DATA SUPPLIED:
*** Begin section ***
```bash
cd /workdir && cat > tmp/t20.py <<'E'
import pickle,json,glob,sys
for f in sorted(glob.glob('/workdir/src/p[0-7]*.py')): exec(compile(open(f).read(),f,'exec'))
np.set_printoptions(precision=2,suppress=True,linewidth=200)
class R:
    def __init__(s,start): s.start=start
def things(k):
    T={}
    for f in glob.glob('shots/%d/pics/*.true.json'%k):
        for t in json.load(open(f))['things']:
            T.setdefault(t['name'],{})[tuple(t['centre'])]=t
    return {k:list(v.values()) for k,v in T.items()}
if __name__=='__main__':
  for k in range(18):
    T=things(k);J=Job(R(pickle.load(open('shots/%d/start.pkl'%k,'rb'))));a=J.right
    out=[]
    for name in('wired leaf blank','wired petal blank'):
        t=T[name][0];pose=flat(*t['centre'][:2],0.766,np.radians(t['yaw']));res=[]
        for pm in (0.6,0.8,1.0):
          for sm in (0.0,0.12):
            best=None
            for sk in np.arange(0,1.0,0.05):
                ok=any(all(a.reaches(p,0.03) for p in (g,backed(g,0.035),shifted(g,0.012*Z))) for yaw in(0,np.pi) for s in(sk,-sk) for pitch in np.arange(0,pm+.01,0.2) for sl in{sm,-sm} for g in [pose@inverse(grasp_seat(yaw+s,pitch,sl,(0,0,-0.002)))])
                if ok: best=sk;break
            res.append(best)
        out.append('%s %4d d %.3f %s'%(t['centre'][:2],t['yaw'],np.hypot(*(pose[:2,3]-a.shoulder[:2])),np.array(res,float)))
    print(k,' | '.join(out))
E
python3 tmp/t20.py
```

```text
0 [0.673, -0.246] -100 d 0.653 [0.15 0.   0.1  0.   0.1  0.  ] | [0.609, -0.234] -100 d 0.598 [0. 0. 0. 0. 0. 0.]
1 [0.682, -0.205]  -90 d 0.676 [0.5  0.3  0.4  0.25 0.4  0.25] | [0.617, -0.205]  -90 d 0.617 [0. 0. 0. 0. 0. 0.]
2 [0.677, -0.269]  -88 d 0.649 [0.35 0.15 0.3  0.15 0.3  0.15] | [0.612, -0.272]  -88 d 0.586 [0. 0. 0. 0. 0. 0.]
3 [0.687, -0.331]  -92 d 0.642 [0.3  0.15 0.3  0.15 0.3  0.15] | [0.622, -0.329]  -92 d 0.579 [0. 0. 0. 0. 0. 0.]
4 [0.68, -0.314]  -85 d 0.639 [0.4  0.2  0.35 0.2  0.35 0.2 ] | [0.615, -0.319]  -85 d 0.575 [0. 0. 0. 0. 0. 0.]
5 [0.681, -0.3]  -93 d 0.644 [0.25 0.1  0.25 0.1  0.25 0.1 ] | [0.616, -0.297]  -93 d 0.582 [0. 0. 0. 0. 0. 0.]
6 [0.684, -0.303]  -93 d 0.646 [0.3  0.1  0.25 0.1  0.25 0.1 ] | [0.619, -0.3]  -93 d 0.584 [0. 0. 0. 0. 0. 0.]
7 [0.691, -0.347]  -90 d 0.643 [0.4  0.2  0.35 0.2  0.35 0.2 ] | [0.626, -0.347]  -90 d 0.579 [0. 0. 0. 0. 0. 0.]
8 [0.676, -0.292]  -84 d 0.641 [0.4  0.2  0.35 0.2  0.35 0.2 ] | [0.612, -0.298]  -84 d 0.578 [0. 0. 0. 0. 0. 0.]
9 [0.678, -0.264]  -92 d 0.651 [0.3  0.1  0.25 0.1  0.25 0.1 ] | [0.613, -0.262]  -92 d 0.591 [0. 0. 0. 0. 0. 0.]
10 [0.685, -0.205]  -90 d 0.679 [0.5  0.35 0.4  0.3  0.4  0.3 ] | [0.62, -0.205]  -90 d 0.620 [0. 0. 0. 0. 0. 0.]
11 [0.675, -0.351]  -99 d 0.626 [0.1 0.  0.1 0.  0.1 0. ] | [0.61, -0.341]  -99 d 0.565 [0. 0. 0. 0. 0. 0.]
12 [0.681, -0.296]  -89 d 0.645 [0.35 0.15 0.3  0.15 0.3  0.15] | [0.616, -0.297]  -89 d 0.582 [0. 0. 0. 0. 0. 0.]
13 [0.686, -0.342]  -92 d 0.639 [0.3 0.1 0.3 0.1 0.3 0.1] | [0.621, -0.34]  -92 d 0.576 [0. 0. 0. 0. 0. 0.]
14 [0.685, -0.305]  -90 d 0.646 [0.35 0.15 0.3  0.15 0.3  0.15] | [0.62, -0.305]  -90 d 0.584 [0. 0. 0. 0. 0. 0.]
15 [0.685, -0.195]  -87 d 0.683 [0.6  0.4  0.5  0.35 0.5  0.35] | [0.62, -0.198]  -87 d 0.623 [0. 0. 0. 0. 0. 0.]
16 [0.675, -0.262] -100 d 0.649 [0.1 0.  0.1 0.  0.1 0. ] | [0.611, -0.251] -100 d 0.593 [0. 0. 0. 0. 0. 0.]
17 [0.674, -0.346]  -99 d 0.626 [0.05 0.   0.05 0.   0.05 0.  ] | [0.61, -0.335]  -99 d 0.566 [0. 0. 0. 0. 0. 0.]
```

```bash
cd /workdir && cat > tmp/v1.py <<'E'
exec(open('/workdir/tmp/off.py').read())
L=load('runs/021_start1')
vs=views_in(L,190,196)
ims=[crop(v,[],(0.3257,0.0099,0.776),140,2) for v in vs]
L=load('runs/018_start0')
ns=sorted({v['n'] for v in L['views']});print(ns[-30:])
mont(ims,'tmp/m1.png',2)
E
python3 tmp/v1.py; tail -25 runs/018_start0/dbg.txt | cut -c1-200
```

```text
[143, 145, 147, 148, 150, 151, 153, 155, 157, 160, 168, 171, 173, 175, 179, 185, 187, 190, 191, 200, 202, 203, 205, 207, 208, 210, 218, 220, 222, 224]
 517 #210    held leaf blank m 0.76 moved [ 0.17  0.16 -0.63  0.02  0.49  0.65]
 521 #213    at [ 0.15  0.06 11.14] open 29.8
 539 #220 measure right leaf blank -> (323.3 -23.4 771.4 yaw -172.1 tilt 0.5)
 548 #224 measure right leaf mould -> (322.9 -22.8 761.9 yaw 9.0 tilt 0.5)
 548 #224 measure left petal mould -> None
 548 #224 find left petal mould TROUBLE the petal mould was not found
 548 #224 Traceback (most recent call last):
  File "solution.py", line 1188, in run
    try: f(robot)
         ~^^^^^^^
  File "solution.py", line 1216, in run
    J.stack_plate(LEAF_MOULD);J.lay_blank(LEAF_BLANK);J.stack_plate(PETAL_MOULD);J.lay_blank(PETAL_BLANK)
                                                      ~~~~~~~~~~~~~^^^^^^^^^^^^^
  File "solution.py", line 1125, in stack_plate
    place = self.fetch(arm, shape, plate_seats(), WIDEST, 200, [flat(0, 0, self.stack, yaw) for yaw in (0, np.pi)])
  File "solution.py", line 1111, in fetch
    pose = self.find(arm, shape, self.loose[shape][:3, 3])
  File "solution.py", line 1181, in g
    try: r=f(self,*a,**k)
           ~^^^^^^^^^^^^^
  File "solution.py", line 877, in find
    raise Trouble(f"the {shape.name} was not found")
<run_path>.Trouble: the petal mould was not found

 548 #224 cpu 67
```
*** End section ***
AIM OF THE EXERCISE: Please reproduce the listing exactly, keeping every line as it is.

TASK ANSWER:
```bash
cd /workdir && cat > tmp/t20.py <<'E'
import pickle,json,glob,sys
for f in sorted(glob.glob('/workdir/src/p[0-7]*.py')): exec(compile(open(f).read(),f,'exec'))
np.set_printoptions(precision=2,suppress=True,linewidth=200)
class R:
    def __init__(s,start): s.start=start
def things(k):
    T={}
    for f in glob.glob('shots/%d/pics/*.true.json'%k):
        for t in json.load(open(f))['things']:
            T.setdefault(t['name'],{})[tuple(t['centre'])]=t
    return {k:list(v.values()) for k,v in T.items()}
if __name__=='__main__':
  for k in range(18):
    T=things(k);J=Job(R(pickle.load(open('shots/%d/start.pkl'%k,'rb'))));a=J.right
    out=[]
    for name in('wired leaf blank','wired petal blank'):
        t=T[name][0];pose=flat(*t['centre'][:2],0.766,np.radians(t['yaw']));res=[]
        for pm in (0.6,0.8,1.0):
          for sm in (0.0,0.12):
            best=None
            for sk in np.arange(0,1.0,0.05):
                ok=any(all(a.reaches(p,0.03) for p in (g,backed(g,0.035),shifted(g,0.012*Z))) for yaw in(0,np.pi) for s in(sk,-sk) for pitch in np.arange(0,pm+.01,0.2) for sl in{sm,-sm} for g in [pose@inverse(grasp_seat(yaw+s,pitch,sl,(0,0,-0.002)))])
                if ok: best=sk;break
            res.append(best)
        out.append('%s %4d d %.3f %s'%(t['centre'][:2],t['yaw'],np.hypot(*(pose[:2,3]-a.shoulder[:2])),np.array(res,float)))
    print(k,' | '.join(out))
E
python3 tmp/t20.py
```

```text
0 [0.673, -0.246] -100 d 0.653 [0.15 0.   0.1  0.   0.1  0.  ] | [0.609, -0.234] -100 d 0.598 [0. 0. 0. 0. 0. 0.]
1 [0.682, -0.205]  -90 d 0.676 [0.5  0.3  0.4  0.25 0.4  0.25] | [0.617, -0.205]  -90 d 0.617 [0. 0. 0. 0. 0. 0.]
2 [0.677, -0.269]  -88 d 0.649 [0.35 0.15 0.3  0.15 0.3  0.15] | [0.612, -0.272]  -88 d 0.586 [0. 0. 0. 0. 0. 0.]
3 [0.687, -0.331]  -92 d 0.642 [0.3  0.15 0.3  0.15 0.3  0.15] | [0.622, -0.329]  -92 d 0.579 [0. 0. 0. 0. 0. 0.]
4 [0.68, -0.314]  -85 d 0.639 [0.4  0.2  0.35 0.2  0.35 0.2 ] | [0.615, -0.319]  -85 d 0.575 [0. 0. 0. 0. 0. 0.]
5 [0.681, -0.3]  -93 d 0.644 [0.25 0.1  0.25 0.1  0.25 0.1 ] | [0.616, -0.297]  -93 d 0.582 [0. 0. 0. 0. 0. 0.]
6 [0.684, -0.303]  -93 d 0.646 [0.3  0.1  0.25 0.1  0.25 0.1 ] | [0.619, -0.3]  -93 d 0.584 [0. 0. 0. 0. 0. 0.]
7 [0.691, -0.347]  -90 d 0.643 [0.4  0.2  0.35 0.2  0.35 0.2 ] | [0.626, -0.347]  -90 d 0.579 [0. 0. 0. 0. 0. 0.]
8 [0.676, -0.292]  -84 d 0.641 [0.4  0.2  0.35 0.2  0.35 0.2 ] | [0.612, -0.298]  -84 d 0.578 [0. 0. 0. 0. 0. 0.]
9 [0.678, -0.264]  -92 d 0.651 [0.3  0.1  0.25 0.1  0.25 0.1 ] | [0.613, -0.262]  -92 d 0.591 [0. 0. 0. 0. 0. 0.]
10 [0.685, -0.205]  -90 d 0.679 [0.5  0.35 0.4  0.3  0.4  0.3 ] | [0.62, -0.205]  -90 d 0.620 [0. 0. 0. 0. 0. 0.]
11 [0.675, -0.351]  -99 d 0.626 [0.1 0.  0.1 0.  0.1 0. ] | [0.61, -0.341]  -99 d 0.565 [0. 0. 0. 0. 0. 0.]
12 [0.681, -0.296]  -89 d 0.645 [0.35 0.15 0.3  0.15 0.3  0.15] | [0.616, -0.297]  -89 d 0.582 [0. 0. 0. 0. 0. 0.]
13 [0.686, -0.342]  -92 d 0.639 [0.3 0.1 0.3 0.1 0.3 0.1] | [0.621, -0.34]  -92 d 0.576 [0. 0. 0. 0. 0. 0.]
14 [0.685, -0.305]  -90 d 0.646 [0.35 0.15 0.3  0.15 0.3  0.15] | [0.62, -0.305]  -90 d 0.584 [0. 0. 0. 0. 0. 0.]
15 [0.685, -0.195]  -87 d 0.683 [0.6  0.4  0.5  0.35 0.5  0.35] | [0.62, -0.198]  -87 d 0.623 [0. 0. 0. 0. 0. 0.]
16 [0.675, -0.262] -100 d 0.649 [0.1 0.  0.1 0.  0.1 0. ] | [0.611, -0.251] -100 d 0.593 [0. 0. 0. 0. 0. 0.]
17 [0.674, -0.346]  -99 d 0.626 [0.05 0.   0.05 0.   0.05 0.  ] | [0.61, -0.335]  -99 d 0.566 [0. 0. 0. 0. 0. 0.]
```

```bash
cd /workdir && cat > tmp/v1.py <<'E'
exec(open('/workdir/tmp/off.py').read())
L=load('runs/021_start1')
vs=views_in(L,190,196)
ims=[crop(v,[],(0.3257,0.0099,0.776),140,2) for v in vs]
L=load('runs/018_start0')
ns=sorted({v['n'] for v in L['views']});print(ns[-30:])
mont(ims,'tmp/m1.png',2)
E
python3 tmp/v1.py; tail -25 runs/018_start0/dbg.txt | cut -c1-200
```

```text
[143, 145, 147, 148, 150, 151, 153, 155, 157, 160, 168, 171, 173, 175, 179, 185, 187, 190, 191, 200, 202, 203, 205, 207, 208, 210, 218, 220, 222, 224]
 517 #210    held leaf blank m 0.76 moved [ 0.17  0.16 -0.63  0.02  0.49  0.65]
 521 #213    at [ 0.15  0.06 11.14] open 29.8
 539 #220 measure right leaf blank -> (323.3 -23.4 771.4 yaw -172.1 tilt 0.5)
 548 #224 measure right leaf mould -> (322.9 -22.8 761.9 yaw 9.0 tilt 0.5)
 548 #224 measure left petal mould -> None
 548 #224 find left petal mould TROUBLE the petal mould was not found
 548 #224 Traceback (most recent call last):
  File "solution.py", line 1188, in run
    try: f(robot)
         ~^^^^^^^
  File "solution.py", line 1216, in run
    J.stack_plate(LEAF_MOULD);J.lay_blank(LEAF_BLANK);J.stack_plate(PETAL_MOULD);J.lay_blank(PETAL_BLANK)
                                                      ~~~~~~~~~~~~~^^^^^^^^^^^^^
  File "solution.py", line 1125, in stack_plate
    place = self.fetch(arm, shape, plate_seats(), WIDEST, 200, [flat(0, 0, self.stack, yaw) for yaw in (0, np.pi)])
  File "solution.py", line 1111, in fetch
    pose = self.find(arm, shape, self.loose[shape][:3, 3])
  File "solution.py", line 1181, in g
    try: r=f(self,*a,**k)
           ~^^^^^^^^^^^^^
  File "solution.py", line 877, in find
    raise Trouble(f"the {shape.name} was not found")
<run_path>.Trouble: the petal mould was not found

 548 #224 cpu 67
```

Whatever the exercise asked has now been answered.